L'UE contre les engrais russes : la stratégie de l'UE

Cette décision s’inscrit dans le cadre de la stratégie communautaire pour affaiblir la capacité de la Russie à financer son propre guerre contre l'UkraineEn effet, selon les données de la Commission européenne, en 2023, plus de 25 % des importations d'engrais dans l'UE provenaient de la Fédération de Russie, pour un volume total de 3,6 millions de tonnes et une valeur de 1,28 milliard d'euros. La Commission européenne a également calculé qu'au cours des huit premiers mois de 2024 seulement, les importations d'engrais de l'UE en provenance de Russie ont explosé, dépassant la moyenne des cinq années précédentes, atteignant environ 1,4 milliard d'euros.

Engrais russes : l'UE entre éthique et dilemme de la dépendance

L'Union européenne ne peut pas se passer d'engrais, étant fortement dipendente du marché extérieur, tandis que la Russie est le deuxième producteur mondial après le Canada, suivi par la Biélorussie et la Chine. De plus, la Russie impose une taxe à l'exportation de 23,5 % sur les principaux engrais minéraux, dont les recettes contribuent au financement de ses activités militaires en Ukraine. Les augmentations tarifaires visent donc également à répondre à des préoccupations éthiques.

Mais il y a un « mais » : le problème de bilanciare sanctions efficaces contre la Russie avec les détails besoins économiques des États membres et partenaires de l'UE. Ce n'est pas un hasard si, face à cette action visant à contrer la Russie dans sa guerre en Ukraine, les organisations agricoles européennes Copa et Cogeca avaient déjà exprimé leurs doutes et proposé des modifications, soulignant leurs profondes craintes quant à l'impact des droits de douane sur la compétitivité agricole, les coûts de production et la sécurité alimentaire.

Les préoccupations des agriculteurs européens et italiens

En Italie, le président di ConfagricolturaMassimiliano Giansanti, qui a exprimé avec force préoccupation L'offre et les prix des engrais sont liés, soulignant l'influence de la situation géopolitique, notamment la guerre russo-ukrainienne, sur la dynamique commerciale. « Sur un marché aussi instable, les marges bénéficiaires des agriculteurs sont fortement comprimées. Il devient donc essentiel d'avoir des coûts de production très bas pour être compétitif », a déclaré Giansanti, proposant solutions alternatives comme l’utilisation de produits naturels, comme le digestat dérivé du biogaz, pour réduire la dépendance aux engrais russes et biélorusses.

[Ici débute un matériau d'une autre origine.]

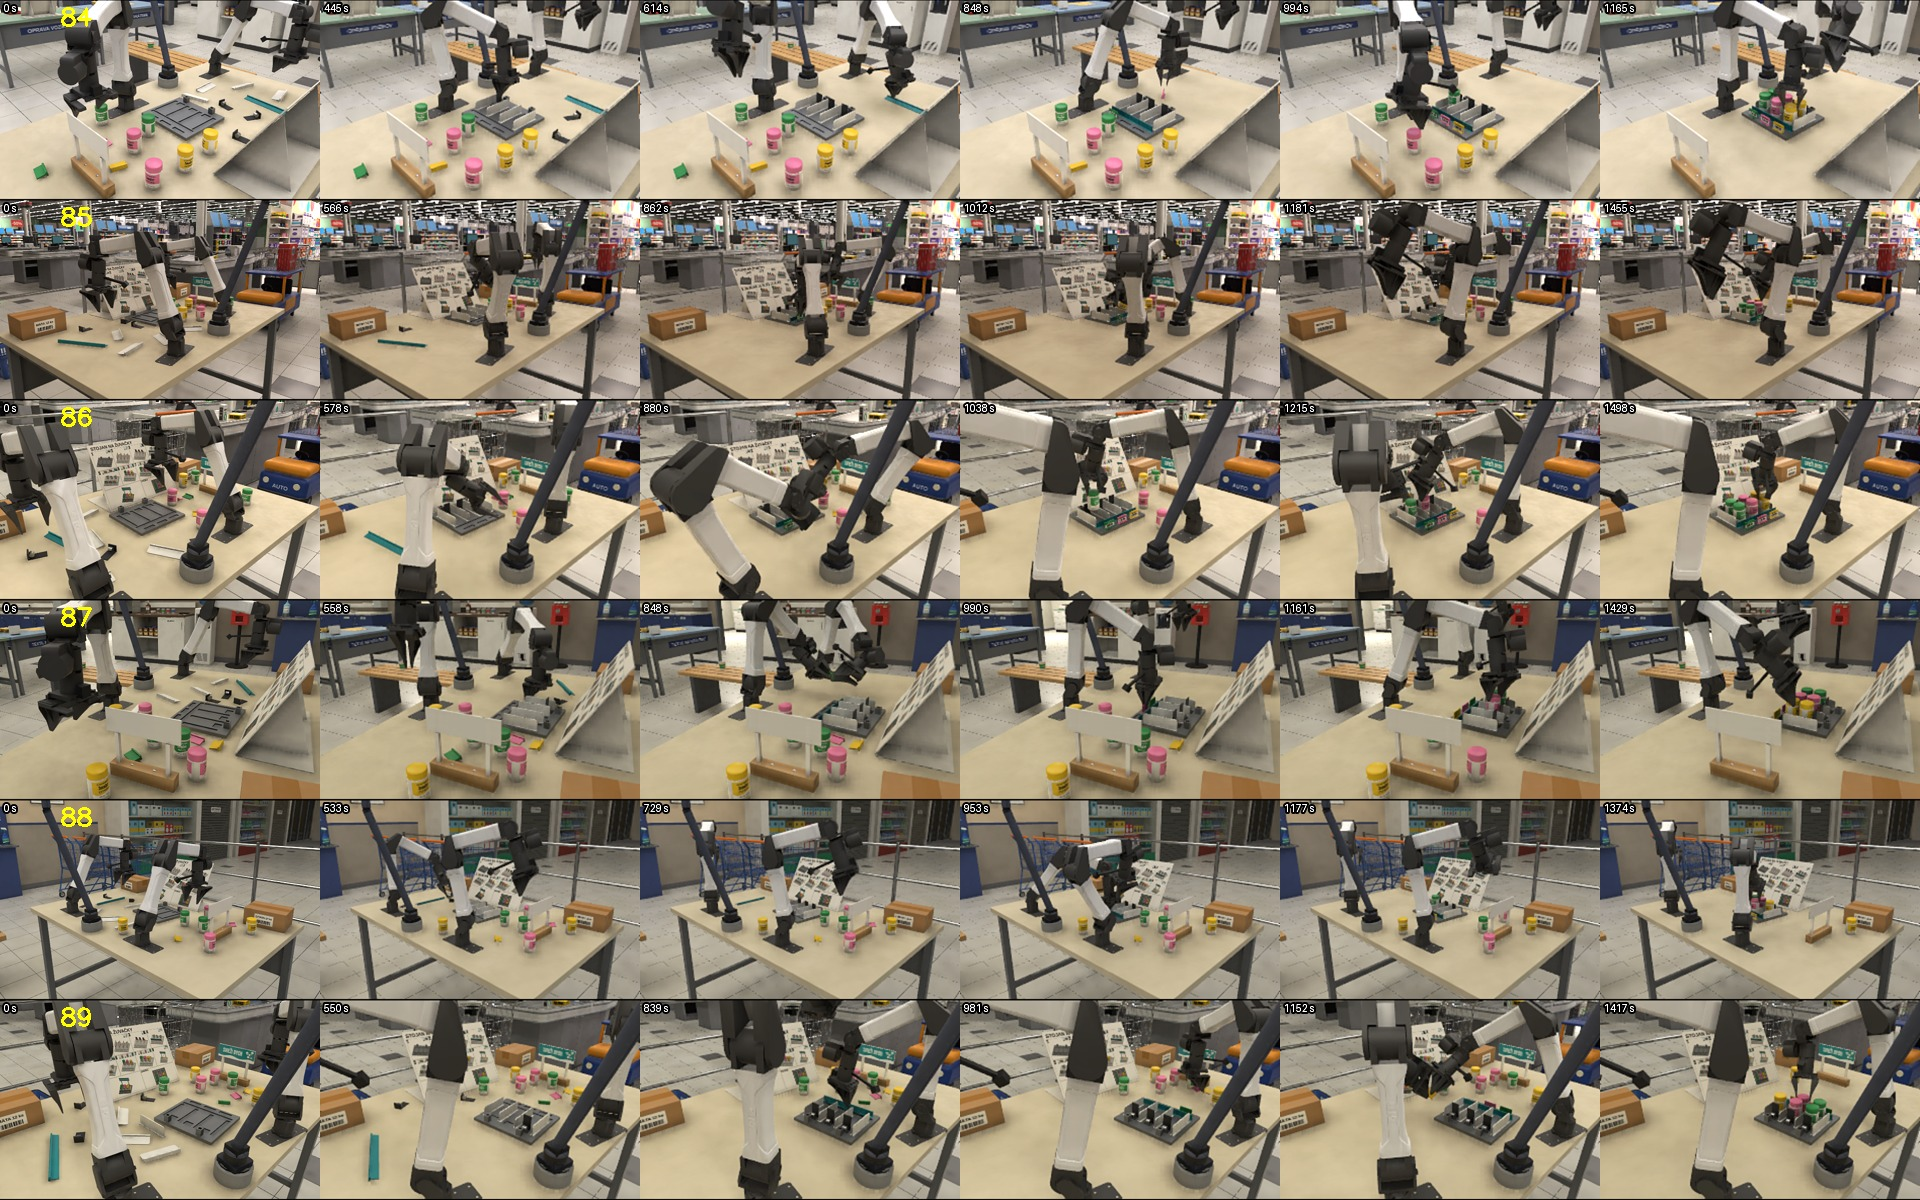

Des tarifs progressifs pour une UE plus autosuffisante

Le rapporteur permanent du Parlement sur la Russie, le Letton, répond aux doutes et aux inquiétudes des entrepreneurs agricoles Inese Vaidere(PPE, Lv), qui a déclaré : « Ce règlement, qui prévoit une augmentation progressive des droits de douane sur les produits en provenance de Russie et de Biélorussie, contribuera à empêcher la Russie d'utiliser le marché de l'UE pour financer sa machine de guerre. Il est inacceptable que, trois ans après le début de la guerre à grande échelle, l'UE continue d'acheter de grandes quantités de produits stratégiques ; les importations ont même augmenté de manière significative. »

En outre, selon le rapporteur Vaidere, « la proposition renforcera également la production d’engrais dans l’UE, pénalisée par les bas prix des importations russes, tout en donnant aux agriculteurs le temps nécessaire pour s’adapter ».